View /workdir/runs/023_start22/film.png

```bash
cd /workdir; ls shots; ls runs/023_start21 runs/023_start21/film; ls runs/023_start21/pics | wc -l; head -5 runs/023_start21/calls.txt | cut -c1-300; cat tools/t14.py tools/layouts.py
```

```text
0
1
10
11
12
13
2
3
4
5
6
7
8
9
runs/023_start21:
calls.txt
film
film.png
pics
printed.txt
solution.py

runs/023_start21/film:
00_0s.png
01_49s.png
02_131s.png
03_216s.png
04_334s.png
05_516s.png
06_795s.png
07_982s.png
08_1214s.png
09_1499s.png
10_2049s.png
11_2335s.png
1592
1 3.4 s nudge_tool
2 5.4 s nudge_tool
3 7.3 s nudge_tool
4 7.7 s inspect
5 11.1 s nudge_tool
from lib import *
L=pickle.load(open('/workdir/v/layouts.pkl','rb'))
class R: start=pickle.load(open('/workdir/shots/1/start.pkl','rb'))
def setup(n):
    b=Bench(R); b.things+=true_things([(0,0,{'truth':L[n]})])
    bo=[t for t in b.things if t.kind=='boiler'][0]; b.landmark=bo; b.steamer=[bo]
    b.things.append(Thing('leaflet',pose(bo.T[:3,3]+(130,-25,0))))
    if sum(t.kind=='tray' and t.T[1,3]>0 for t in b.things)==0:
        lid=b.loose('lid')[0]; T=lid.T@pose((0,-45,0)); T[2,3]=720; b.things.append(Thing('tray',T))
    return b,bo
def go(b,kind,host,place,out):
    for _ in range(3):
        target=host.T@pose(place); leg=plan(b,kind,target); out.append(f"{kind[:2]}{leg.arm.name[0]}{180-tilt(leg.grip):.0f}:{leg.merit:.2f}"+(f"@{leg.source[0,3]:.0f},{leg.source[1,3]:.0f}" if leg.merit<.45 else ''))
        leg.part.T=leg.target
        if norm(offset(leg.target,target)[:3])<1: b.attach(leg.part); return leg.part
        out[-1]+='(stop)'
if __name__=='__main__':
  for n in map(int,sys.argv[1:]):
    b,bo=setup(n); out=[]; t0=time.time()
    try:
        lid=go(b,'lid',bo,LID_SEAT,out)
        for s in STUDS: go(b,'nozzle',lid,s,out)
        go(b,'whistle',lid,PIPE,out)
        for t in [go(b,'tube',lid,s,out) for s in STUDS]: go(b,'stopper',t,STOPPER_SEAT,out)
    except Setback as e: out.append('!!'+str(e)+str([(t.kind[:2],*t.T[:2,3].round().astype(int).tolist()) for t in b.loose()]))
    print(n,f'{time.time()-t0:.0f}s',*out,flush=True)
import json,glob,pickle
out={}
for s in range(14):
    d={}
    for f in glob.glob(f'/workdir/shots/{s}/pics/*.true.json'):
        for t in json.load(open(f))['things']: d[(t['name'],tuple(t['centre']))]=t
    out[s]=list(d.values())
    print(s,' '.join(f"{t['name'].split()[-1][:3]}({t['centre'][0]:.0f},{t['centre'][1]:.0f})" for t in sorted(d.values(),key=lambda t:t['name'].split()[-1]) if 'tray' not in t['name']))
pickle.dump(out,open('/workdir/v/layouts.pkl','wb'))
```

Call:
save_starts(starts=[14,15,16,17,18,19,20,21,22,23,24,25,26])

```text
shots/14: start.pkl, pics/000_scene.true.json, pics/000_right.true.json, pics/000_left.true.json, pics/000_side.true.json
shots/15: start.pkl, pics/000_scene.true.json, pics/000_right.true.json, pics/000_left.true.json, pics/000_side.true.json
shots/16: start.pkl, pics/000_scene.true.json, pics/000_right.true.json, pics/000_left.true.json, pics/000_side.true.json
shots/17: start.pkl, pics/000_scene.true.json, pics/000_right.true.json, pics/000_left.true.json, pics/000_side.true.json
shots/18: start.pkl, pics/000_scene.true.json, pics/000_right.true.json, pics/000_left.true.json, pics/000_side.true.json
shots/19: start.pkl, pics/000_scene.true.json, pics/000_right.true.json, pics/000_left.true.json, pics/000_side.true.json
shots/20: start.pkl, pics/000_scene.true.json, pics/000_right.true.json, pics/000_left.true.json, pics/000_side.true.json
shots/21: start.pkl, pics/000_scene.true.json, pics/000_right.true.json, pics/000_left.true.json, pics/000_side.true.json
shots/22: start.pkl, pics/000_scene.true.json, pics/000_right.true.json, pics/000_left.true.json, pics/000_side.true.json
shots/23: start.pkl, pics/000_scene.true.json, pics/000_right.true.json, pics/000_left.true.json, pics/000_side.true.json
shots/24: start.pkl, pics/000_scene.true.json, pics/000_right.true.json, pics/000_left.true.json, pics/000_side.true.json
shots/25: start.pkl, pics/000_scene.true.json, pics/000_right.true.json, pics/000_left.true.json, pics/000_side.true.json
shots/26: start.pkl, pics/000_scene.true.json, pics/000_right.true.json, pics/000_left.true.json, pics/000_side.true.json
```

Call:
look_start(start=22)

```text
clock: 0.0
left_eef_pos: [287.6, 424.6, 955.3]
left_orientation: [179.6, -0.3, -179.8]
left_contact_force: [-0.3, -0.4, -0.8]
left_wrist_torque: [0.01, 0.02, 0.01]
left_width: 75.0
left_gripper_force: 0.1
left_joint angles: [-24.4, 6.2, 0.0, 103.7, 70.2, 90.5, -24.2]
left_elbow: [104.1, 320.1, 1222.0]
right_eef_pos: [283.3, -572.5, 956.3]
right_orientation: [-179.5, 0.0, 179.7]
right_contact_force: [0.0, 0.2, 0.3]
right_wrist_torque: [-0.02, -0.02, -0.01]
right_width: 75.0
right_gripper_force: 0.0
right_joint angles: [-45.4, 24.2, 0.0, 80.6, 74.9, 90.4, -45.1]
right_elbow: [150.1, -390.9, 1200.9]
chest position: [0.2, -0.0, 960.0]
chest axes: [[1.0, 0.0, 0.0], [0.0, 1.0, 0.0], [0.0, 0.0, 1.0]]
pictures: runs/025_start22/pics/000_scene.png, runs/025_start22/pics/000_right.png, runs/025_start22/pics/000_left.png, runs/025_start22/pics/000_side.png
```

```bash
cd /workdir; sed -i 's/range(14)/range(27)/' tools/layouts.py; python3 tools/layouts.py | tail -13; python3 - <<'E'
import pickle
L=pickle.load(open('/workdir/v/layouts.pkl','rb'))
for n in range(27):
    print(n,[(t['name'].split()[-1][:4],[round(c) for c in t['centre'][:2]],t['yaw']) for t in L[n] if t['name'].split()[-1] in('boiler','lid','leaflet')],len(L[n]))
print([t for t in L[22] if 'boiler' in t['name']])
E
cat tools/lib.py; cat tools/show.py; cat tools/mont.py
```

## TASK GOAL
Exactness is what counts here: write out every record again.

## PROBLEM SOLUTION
View /workdir/runs/023_start22/film.png

```bash
cd /workdir; ls shots; ls runs/023_start21 runs/023_start21/film; ls runs/023_start21/pics | wc -l; head -5 runs/023_start21/calls.txt | cut -c1-300; cat tools/t14.py tools/layouts.py
```

```text
0
1
10
11
12
13
2
3
4
5
6
7
8
9
runs/023_start21:
calls.txt
film
film.png
pics
printed.txt
solution.py

runs/023_start21/film:
00_0s.png
01_49s.png
02_131s.png
03_216s.png
04_334s.png
05_516s.png
06_795s.png
07_982s.png
08_1214s.png
09_1499s.png
10_2049s.png
11_2335s.png
1592
1 3.4 s nudge_tool
2 5.4 s nudge_tool
3 7.3 s nudge_tool
4 7.7 s inspect
5 11.1 s nudge_tool
from lib import *
L=pickle.load(open('/workdir/v/layouts.pkl','rb'))
class R: start=pickle.load(open('/workdir/shots/1/start.pkl','rb'))
def setup(n):
    b=Bench(R); b.things+=true_things([(0,0,{'truth':L[n]})])
    bo=[t for t in b.things if t.kind=='boiler'][0]; b.landmark=bo; b.steamer=[bo]
    b.things.append(Thing('leaflet',pose(bo.T[:3,3]+(130,-25,0))))
    if sum(t.kind=='tray' and t.T[1,3]>0 for t in b.things)==0:
        lid=b.loose('lid')[0]; T=lid.T@pose((0,-45,0)); T[2,3]=720; b.things.append(Thing('tray',T))
    return b,bo
def go(b,kind,host,place,out):
    for _ in range(3):
        target=host.T@pose(place); leg=plan(b,kind,target); out.append(f"{kind[:2]}{leg.arm.name[0]}{180-tilt(leg.grip):.0f}:{leg.merit:.2f}"+(f"@{leg.source[0,3]:.0f},{leg.source[1,3]:.0f}" if leg.merit<.45 else ''))
        leg.part.T=leg.target
        if norm(offset(leg.target,target)[:3])<1: b.attach(leg.part); return leg.part
        out[-1]+='(stop)'
if __name__=='__main__':
  for n in map(int,sys.argv[1:]):
    b,bo=setup(n); out=[]; t0=time.time()
    try:
        lid=go(b,'lid',bo,LID_SEAT,out)
        for s in STUDS: go(b,'nozzle',lid,s,out)
        go(b,'whistle',lid,PIPE,out)
        for t in [go(b,'tube',lid,s,out) for s in STUDS]: go(b,'stopper',t,STOPPER_SEAT,out)
    except Setback as e: out.append('!!'+str(e)+str([(t.kind[:2],*t.T[:2,3].round().astype(int).tolist()) for t in b.loose()]))
    print(n,f'{time.time()-t0:.0f}s',*out,flush=True)
import json,glob,pickle
out={}
for s in range(14):
    d={}
    for f in glob.glob(f'/workdir/shots/{s}/pics/*.true.json'):
        for t in json.load(open(f))['things']: d[(t['name'],tuple(t['centre']))]=t
    out[s]=list(d.values())
    print(s,' '.join(f"{t['name'].split()[-1][:3]}({t['centre'][0]:.0f},{t['centre'][1]:.0f})" for t in sorted(d.values(),key=lambda t:t['name'].split()[-1]) if 'tray' not in t['name']))
pickle.dump(out,open('/workdir/v/layouts.pkl','wb'))
```

Call:
save_starts(starts=[14,15,16,17,18,19,20,21,22,23,24,25,26])

```text
shots/14: start.pkl, pics/000_scene.true.json, pics/000_right.true.json, pics/000_left.true.json, pics/000_side.true.json
shots/15: start.pkl, pics/000_scene.true.json, pics/000_right.true.json, pics/000_left.true.json, pics/000_side.true.json
shots/16: start.pkl, pics/000_scene.true.json, pics/000_right.true.json, pics/000_left.true.json, pics/000_side.true.json
shots/17: start.pkl, pics/000_scene.true.json, pics/000_right.true.json, pics/000_left.true.json, pics/000_side.true.json
shots/18: start.pkl, pics/000_scene.true.json, pics/000_right.true.json, pics/000_left.true.json, pics/000_side.true.json
shots/19: start.pkl, pics/000_scene.true.json, pics/000_right.true.json, pics/000_left.true.json, pics/000_side.true.json
shots/20: start.pkl, pics/000_scene.true.json, pics/000_right.true.json, pics/000_left.true.json, pics/000_side.true.json
shots/21: start.pkl, pics/000_scene.true.json, pics/000_right.true.json, pics/000_left.true.json, pics/000_side.true.json
shots/22: start.pkl, pics/000_scene.true.json, pics/000_right.true.json, pics/000_left.true.json, pics/000_side.true.json
shots/23: start.pkl, pics/000_scene.true.json, pics/000_right.true.json, pics/000_left.true.json, pics/000_side.true.json
shots/24: start.pkl, pics/000_scene.true.json, pics/000_right.true.json, pics/000_left.true.json, pics/000_side.true.json
shots/25: start.pkl, pics/000_scene.true.json, pics/000_right.true.json, pics/000_left.true.json, pics/000_side.true.json
shots/26: start.pkl, pics/000_scene.true.json, pics/000_right.true.json, pics/000_left.true.json, pics/000_side.true.json
```

Call:
look_start(start=22)

```text
clock: 0.0
left_eef_pos: [287.6, 424.6, 955.3]
left_orientation: [179.6, -0.3, -179.8]
left_contact_force: [-0.3, -0.4, -0.8]
left_wrist_torque: [0.01, 0.02, 0.01]
left_width: 75.0
left_gripper_force: 0.1
left_joint angles: [-24.4, 6.2, 0.0, 103.7, 70.2, 90.5, -24.2]
left_elbow: [104.1, 320.1, 1222.0]
right_eef_pos: [283.3, -572.5, 956.3]
right_orientation: [-179.5, 0.0, 179.7]
right_contact_force: [0.0, 0.2, 0.3]
right_wrist_torque: [-0.02, -0.02, -0.01]
right_width: 75.0
right_gripper_force: 0.0
right_joint angles: [-45.4, 24.2, 0.0, 80.6, 74.9, 90.4, -45.1]
right_elbow: [150.1, -390.9, 1200.9]
chest position: [0.2, -0.0, 960.0]
chest axes: [[1.0, 0.0, 0.0], [0.0, 1.0, 0.0], [0.0, 0.0, 1.0]]
pictures: runs/025_start22/pics/000_scene.png, runs/025_start22/pics/000_right.png, runs/025_start22/pics/000_left.png, runs/025_start22/pics/000_side.png
```

```bash
cd /workdir; sed -i 's/range(14)/range(27)/' tools/layouts.py; python3 tools/layouts.py | tail -13; python3 - <<'E'
import pickle
L=pickle.load(open('/workdir/v/layouts.pkl','rb'))
for n in range(27):
    print(n,[(t['name'].split()[-1][:4],[round(c) for c in t['centre'][:2]],t['yaw']) for t in L[n] if t['name'].split()[-1] in('boiler','lid','leaflet')],len(L[n]))
print([t for t in L[22] if 'boiler' in t['name']])
E
cat tools/lib.py; cat tools/show.py; cat tools/mont.py
```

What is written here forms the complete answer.